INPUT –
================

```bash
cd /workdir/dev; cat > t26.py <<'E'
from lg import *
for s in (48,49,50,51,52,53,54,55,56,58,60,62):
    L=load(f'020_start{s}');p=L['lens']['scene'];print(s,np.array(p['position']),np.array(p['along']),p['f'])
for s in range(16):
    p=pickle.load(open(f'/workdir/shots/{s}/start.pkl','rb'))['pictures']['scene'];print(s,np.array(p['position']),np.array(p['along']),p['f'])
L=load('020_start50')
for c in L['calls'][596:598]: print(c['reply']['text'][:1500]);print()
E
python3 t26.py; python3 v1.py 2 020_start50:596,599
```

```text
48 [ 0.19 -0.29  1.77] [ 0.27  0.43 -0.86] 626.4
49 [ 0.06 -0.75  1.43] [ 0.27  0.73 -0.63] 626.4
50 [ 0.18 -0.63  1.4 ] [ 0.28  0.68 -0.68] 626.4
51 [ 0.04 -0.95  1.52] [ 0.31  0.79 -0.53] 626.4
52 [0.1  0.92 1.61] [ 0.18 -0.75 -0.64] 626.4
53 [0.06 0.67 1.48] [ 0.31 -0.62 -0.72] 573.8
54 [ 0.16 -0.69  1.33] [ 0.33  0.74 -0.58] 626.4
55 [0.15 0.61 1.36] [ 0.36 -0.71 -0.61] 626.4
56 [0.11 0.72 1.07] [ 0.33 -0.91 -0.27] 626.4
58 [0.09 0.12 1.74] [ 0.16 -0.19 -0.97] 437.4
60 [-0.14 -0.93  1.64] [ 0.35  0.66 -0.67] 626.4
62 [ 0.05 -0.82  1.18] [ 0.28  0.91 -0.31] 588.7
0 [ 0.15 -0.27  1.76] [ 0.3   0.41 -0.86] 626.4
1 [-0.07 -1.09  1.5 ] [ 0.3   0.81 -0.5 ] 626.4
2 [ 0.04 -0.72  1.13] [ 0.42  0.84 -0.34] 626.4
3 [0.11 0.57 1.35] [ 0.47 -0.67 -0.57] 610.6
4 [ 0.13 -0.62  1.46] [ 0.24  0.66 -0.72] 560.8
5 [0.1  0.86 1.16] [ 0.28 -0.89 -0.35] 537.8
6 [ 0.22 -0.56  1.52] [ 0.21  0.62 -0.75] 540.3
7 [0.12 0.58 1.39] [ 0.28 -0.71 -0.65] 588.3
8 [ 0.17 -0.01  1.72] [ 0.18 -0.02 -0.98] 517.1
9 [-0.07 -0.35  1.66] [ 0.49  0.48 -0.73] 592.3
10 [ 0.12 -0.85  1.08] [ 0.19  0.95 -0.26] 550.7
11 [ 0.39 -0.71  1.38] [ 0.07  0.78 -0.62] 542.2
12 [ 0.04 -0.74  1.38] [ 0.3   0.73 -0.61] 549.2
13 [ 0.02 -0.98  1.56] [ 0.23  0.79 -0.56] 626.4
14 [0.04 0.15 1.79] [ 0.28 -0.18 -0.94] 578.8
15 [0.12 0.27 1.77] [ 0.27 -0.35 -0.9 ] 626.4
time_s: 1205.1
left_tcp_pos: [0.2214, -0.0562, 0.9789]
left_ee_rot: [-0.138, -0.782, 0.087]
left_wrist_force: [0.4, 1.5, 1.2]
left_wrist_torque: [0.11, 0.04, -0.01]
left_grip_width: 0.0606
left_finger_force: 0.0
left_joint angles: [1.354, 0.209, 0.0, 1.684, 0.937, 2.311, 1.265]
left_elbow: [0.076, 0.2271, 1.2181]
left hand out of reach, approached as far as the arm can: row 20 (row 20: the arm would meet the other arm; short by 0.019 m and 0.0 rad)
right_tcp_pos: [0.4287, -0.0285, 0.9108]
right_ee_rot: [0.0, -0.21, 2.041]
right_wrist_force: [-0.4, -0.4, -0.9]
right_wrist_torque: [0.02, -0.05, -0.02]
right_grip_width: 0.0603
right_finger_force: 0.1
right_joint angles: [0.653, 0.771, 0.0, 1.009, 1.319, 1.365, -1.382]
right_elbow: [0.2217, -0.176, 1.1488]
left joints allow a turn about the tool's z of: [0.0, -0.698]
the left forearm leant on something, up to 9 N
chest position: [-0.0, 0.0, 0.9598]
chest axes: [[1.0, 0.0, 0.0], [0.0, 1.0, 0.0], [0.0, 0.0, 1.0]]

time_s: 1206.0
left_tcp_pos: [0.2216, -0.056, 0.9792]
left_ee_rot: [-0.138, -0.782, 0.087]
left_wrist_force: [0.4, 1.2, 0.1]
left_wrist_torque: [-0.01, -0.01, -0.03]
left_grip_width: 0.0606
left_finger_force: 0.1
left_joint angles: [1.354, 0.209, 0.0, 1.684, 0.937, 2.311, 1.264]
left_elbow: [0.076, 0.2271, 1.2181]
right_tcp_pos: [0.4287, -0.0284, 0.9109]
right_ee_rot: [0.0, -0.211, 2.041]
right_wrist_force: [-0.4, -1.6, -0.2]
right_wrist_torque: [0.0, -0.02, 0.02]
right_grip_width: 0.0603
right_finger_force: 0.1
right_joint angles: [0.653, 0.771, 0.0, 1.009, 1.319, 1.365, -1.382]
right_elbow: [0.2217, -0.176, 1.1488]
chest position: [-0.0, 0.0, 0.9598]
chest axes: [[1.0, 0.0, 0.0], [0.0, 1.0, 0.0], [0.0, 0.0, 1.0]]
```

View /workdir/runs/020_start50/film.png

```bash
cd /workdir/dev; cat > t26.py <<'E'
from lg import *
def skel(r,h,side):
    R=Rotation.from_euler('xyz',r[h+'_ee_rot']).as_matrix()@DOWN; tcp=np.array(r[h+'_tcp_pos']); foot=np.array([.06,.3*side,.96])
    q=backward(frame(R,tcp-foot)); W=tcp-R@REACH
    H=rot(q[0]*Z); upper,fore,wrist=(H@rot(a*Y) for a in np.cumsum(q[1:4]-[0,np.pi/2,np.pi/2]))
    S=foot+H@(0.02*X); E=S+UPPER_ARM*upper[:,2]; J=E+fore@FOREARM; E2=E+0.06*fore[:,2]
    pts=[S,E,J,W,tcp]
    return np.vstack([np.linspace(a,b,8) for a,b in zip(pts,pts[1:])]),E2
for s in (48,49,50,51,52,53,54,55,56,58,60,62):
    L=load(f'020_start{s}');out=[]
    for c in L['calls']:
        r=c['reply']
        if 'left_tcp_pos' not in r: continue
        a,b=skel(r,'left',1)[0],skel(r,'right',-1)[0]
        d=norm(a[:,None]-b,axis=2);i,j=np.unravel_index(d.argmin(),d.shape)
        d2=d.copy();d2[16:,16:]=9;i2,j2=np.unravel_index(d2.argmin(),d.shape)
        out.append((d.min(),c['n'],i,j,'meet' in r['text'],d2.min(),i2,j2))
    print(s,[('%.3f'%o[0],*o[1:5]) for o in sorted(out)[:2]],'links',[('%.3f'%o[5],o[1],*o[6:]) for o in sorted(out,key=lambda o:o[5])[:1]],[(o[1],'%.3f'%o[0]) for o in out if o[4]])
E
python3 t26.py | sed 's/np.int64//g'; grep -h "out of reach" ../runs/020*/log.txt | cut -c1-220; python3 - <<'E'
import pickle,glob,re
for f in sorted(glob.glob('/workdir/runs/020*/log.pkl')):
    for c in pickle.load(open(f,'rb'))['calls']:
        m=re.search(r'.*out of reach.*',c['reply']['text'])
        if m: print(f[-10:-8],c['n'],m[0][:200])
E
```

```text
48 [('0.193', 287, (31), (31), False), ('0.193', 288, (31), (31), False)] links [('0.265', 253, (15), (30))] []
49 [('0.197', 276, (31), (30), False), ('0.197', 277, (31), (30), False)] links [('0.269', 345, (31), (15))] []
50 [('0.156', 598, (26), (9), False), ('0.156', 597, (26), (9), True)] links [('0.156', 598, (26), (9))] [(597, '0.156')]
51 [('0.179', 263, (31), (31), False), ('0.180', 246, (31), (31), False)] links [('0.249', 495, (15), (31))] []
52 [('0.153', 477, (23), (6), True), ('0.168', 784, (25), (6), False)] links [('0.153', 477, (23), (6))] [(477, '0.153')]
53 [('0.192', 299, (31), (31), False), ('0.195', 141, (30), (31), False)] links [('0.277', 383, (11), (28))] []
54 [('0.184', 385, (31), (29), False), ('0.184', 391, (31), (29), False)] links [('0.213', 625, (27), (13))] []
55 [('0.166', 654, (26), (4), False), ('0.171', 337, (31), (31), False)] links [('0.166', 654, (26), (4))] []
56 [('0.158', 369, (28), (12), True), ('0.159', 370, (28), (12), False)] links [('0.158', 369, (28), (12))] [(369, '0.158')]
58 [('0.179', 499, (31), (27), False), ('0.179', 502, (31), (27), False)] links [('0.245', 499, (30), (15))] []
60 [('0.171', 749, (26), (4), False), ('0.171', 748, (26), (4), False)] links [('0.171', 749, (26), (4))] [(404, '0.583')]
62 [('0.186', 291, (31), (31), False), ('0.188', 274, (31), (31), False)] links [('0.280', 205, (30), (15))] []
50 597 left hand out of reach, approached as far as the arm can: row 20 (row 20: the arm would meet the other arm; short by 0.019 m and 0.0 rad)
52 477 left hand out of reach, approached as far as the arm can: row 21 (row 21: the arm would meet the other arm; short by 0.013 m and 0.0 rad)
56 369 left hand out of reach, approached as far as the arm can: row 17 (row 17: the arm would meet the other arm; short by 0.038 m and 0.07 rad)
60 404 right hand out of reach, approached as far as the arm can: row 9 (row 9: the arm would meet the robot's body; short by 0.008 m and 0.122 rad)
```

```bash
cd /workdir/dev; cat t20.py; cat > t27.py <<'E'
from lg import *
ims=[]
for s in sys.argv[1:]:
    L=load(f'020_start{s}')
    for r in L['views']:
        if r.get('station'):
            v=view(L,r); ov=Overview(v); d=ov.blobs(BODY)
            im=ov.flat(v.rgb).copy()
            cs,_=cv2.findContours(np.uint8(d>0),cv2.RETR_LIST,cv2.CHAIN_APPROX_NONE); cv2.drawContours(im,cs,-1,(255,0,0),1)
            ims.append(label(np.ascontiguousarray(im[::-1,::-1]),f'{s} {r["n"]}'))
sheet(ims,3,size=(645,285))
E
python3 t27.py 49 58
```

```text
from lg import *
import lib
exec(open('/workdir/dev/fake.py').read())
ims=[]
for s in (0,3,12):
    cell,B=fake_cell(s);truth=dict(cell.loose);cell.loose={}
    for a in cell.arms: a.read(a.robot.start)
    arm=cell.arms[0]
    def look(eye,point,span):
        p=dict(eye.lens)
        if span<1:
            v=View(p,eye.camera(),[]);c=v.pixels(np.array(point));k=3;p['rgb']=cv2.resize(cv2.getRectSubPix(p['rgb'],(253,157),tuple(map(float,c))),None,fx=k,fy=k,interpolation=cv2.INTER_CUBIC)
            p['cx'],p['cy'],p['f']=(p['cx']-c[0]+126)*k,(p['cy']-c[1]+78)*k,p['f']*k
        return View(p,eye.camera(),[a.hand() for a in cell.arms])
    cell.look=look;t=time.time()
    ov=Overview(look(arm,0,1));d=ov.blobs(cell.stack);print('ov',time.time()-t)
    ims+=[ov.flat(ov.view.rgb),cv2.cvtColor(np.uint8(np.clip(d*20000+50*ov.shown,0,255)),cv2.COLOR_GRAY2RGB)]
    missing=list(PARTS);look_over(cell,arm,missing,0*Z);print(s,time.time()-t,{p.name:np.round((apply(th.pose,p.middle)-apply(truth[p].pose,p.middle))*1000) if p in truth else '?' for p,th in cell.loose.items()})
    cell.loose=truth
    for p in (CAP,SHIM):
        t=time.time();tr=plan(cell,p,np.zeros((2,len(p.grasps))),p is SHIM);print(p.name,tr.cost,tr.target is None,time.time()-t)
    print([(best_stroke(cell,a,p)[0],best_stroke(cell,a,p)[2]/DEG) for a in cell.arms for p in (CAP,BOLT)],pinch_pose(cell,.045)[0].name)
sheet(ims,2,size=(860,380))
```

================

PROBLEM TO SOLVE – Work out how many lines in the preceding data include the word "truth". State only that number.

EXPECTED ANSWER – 3